Le dernier espoir de la diplomatie ? Poutine et Biden organisent une rencontre, si l’invasion de l’Ukraine ne se produit pas dans les prochains jours

Le président russe Vladimir Poutine et son homologue américain Joe Biden vont se rencontrer dans ce qui est considéré comme le dernier espoir d’éviter un conflit en Ukraine par la voie diplomatique. Une réunion entre les ministres des Affaires étrangères, Antony Blinken pour les États-Unis et Sergey Lavrov pour la Russie, aura lieu dans un premier temps.

Pourquoi est-ce important ?

La situation autour de la frontière avec l'Ukraine est critique : quelque 150.000 soldats russes s'y sont rassemblés et sont en état d'alerte. Quelque 30.000 d'entre eux participent actuellement avec l'armée biélorusse à des exercices militaires, qui ont débuté ce week-end. Hier, il a également été annoncé que les troupes russes resteraient en Biélorussie pendant un certain temps. Dans l'est de l'Ukraine, les combats entre l'armée ukrainienne et les séparatistes pro-russes s'intensifient.

La rencontre entre les hommes les plus puissants du monde est une initiative du président français Emmanuel Macron, qui, lors d’appels téléphoniques séparés, a suggéré que les leaders mondiaux se rencontrent. Les deux hommes ont dit oui « en principe », à condition qu’il n’y ait pas d’invasion de l’Ukraine.

Réunion trilatérale

Les points de discussion exacts pour Biden et Poutine seront préparés cette semaine par leurs émissaires Blinken et Lavrov.

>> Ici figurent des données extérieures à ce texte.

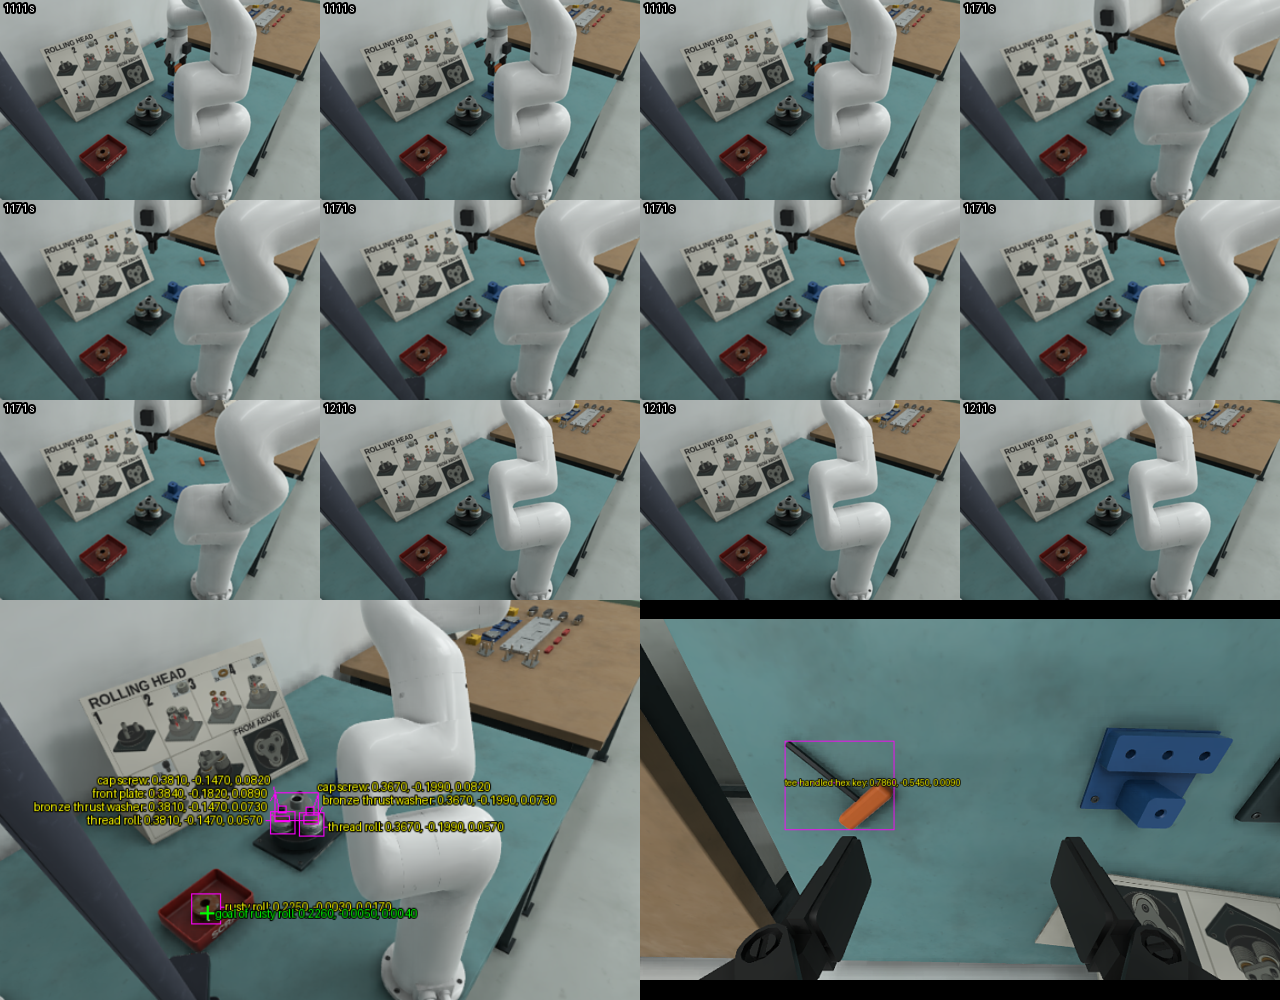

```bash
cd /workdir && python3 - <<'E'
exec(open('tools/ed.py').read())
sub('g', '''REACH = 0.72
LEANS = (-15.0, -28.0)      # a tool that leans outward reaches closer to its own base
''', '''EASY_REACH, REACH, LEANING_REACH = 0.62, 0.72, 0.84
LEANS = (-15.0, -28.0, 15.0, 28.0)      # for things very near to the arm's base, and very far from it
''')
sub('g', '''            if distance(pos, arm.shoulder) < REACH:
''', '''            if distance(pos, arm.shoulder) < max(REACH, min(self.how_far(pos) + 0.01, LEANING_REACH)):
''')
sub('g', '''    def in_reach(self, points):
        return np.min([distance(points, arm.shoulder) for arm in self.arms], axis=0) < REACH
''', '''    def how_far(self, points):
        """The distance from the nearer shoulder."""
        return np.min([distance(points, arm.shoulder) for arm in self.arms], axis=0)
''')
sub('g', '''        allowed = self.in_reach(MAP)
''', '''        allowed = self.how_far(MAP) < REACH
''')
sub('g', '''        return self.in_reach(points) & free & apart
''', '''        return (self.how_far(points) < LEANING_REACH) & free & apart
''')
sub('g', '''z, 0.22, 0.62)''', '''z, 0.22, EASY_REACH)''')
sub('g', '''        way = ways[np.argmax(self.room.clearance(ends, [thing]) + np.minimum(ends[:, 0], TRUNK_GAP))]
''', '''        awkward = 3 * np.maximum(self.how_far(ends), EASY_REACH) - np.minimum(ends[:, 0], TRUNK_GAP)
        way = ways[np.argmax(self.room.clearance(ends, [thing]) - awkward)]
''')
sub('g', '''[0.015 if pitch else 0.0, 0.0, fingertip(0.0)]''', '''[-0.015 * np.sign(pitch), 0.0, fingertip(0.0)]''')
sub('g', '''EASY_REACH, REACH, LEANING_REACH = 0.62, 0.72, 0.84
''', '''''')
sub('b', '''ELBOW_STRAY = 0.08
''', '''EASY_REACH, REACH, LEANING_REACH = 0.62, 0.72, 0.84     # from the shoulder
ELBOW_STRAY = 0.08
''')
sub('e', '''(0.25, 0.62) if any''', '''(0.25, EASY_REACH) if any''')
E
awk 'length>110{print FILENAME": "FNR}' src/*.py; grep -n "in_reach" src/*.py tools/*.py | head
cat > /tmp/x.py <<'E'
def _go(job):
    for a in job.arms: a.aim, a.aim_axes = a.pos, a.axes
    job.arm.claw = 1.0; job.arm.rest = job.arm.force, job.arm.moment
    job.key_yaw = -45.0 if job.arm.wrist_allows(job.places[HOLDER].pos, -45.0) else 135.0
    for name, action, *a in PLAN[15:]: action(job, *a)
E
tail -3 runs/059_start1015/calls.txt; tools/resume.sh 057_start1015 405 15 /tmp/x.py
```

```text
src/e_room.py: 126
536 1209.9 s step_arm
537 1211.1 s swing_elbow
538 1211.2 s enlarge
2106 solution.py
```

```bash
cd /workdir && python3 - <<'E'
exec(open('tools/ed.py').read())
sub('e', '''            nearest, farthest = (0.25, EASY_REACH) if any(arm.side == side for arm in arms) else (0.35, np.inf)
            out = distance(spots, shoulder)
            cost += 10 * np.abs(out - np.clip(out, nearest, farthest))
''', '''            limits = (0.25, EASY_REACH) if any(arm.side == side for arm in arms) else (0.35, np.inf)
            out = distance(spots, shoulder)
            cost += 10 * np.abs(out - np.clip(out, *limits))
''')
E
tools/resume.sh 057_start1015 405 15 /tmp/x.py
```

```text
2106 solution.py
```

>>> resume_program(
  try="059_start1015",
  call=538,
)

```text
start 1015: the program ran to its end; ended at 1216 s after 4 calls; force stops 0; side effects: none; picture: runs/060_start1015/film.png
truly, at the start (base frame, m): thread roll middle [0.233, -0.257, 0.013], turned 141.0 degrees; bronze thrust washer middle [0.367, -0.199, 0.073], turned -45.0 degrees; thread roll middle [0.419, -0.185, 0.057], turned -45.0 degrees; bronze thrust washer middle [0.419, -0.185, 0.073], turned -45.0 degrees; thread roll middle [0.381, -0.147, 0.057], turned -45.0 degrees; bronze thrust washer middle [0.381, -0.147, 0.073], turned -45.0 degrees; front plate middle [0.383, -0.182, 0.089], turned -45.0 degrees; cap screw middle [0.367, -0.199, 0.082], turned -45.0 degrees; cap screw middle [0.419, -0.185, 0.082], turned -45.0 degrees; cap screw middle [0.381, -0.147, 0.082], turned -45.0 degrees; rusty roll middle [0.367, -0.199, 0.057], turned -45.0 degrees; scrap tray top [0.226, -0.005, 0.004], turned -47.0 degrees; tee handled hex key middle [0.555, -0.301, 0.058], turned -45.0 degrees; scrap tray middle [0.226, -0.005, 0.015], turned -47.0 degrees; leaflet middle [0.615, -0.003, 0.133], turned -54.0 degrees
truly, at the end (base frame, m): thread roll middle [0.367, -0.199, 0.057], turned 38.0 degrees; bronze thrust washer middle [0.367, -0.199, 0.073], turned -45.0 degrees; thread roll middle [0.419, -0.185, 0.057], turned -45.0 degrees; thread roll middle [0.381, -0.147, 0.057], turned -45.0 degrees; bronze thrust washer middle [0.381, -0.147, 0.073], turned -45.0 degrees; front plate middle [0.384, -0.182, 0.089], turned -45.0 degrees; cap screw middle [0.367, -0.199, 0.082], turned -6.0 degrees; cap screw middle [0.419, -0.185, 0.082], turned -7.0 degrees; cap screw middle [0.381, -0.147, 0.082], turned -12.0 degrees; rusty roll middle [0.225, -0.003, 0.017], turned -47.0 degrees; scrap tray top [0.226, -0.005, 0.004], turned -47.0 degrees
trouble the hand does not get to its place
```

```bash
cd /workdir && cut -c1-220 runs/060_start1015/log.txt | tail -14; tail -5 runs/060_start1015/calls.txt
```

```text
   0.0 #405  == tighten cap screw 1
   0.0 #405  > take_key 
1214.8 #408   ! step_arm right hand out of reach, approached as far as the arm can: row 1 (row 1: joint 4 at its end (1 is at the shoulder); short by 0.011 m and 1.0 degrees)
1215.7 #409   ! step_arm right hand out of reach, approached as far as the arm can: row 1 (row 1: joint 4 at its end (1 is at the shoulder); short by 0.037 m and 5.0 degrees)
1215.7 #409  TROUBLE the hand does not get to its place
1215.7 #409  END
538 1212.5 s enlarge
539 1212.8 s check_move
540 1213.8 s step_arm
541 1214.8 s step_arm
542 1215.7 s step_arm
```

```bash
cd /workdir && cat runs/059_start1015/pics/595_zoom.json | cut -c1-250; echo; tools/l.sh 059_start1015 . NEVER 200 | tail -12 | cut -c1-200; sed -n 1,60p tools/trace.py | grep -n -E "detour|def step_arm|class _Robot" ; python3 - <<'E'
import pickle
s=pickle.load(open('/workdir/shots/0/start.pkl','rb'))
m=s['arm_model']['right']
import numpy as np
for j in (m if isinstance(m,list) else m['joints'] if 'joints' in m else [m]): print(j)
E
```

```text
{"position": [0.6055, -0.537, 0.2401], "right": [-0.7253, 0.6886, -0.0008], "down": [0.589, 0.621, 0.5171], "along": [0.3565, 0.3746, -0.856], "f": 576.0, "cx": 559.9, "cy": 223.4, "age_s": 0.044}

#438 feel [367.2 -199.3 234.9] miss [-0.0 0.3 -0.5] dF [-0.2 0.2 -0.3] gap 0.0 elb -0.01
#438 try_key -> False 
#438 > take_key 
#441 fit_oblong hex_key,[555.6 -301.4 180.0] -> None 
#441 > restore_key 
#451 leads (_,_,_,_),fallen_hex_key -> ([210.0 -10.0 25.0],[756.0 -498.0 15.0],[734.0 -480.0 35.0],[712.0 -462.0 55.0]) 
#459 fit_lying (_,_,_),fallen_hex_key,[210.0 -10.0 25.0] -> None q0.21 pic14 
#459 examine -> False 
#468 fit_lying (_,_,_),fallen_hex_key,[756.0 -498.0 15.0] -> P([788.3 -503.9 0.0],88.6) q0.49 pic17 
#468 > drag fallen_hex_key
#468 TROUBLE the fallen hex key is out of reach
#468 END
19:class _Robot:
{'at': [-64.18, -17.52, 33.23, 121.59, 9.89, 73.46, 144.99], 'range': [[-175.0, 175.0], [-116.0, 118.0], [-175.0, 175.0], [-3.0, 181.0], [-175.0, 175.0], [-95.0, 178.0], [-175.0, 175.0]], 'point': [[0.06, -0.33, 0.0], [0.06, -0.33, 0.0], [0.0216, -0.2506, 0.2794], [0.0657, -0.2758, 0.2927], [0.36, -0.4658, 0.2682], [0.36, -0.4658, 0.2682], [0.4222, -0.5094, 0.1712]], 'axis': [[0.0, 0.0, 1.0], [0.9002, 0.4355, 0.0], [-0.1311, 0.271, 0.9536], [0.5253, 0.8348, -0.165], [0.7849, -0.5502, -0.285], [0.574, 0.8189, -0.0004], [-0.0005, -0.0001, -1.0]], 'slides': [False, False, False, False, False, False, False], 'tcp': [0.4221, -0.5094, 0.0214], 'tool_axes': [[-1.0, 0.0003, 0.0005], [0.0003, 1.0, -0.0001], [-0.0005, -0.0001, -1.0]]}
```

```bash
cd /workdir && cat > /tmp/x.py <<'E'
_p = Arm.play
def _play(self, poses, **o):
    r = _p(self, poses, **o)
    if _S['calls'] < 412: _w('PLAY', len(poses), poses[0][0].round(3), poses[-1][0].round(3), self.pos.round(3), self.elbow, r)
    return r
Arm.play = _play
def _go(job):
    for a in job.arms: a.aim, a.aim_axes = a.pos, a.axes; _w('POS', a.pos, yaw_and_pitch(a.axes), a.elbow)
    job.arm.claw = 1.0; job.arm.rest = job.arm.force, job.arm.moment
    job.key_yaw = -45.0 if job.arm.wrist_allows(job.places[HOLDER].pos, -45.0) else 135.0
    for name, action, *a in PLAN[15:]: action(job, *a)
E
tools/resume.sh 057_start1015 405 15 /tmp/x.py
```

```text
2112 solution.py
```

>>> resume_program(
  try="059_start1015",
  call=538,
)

La Maison-Blanche a immédiatement diffusé un communiqué de presse confirmant la rencontre entre les présidents ; le Kremlin n’a pas encore réagi.

Outre la conversation présidentielle, M. Poutine aurait également accepté une réunion trilatérale entre la Russie, l’Ukraine et l’OSCE, l’Organisation pour la sécurité et la coopération en Europe, afin de négocier un cessez-le-feu dans l’est de l’Ukraine. Les combats qui s’y déroulent sont utilisés par la Russie pour qualifier les Ukrainiens de criminels et d’agresseurs.

A la recherche d’un casus belli

Entre-temps, les troupes russes se seraient infiltrées en Ukraine pour tirer des obus d’artillerie sur Luhansk, la capitale de la République populaire indépendante autoproclamée de Luhansk. Ce faisant, ils veulent rendre les Ukrainiens responsables d’une attaque contre des civils innocents, ce qui peut être considéré comme un casus belli. Ce n’est pas la première tentative de la Russie de trouver un prétexte à la guerre, et certainement pas la dernière.

L’ambassade américaine à Moscou, par exemple, a signalé une possible attaque terroriste à Moscou ou à Saint-Pétersbourg. En 1999, 300 citoyens russes sont morts dans une série d’explosions dans des immeubles d’habitation. Il s’agissait là aussi d’un acte de terrorisme, commis, selon la Russie, par des terroristes tchétchènes. Cela leur a donné un casus belli pour commencer la deuxième guerre de Tchétchénie. Selon certains, cependant, le régime de Poutine lui-même était derrière l’attaque, juste pour trouver un motif de guerre.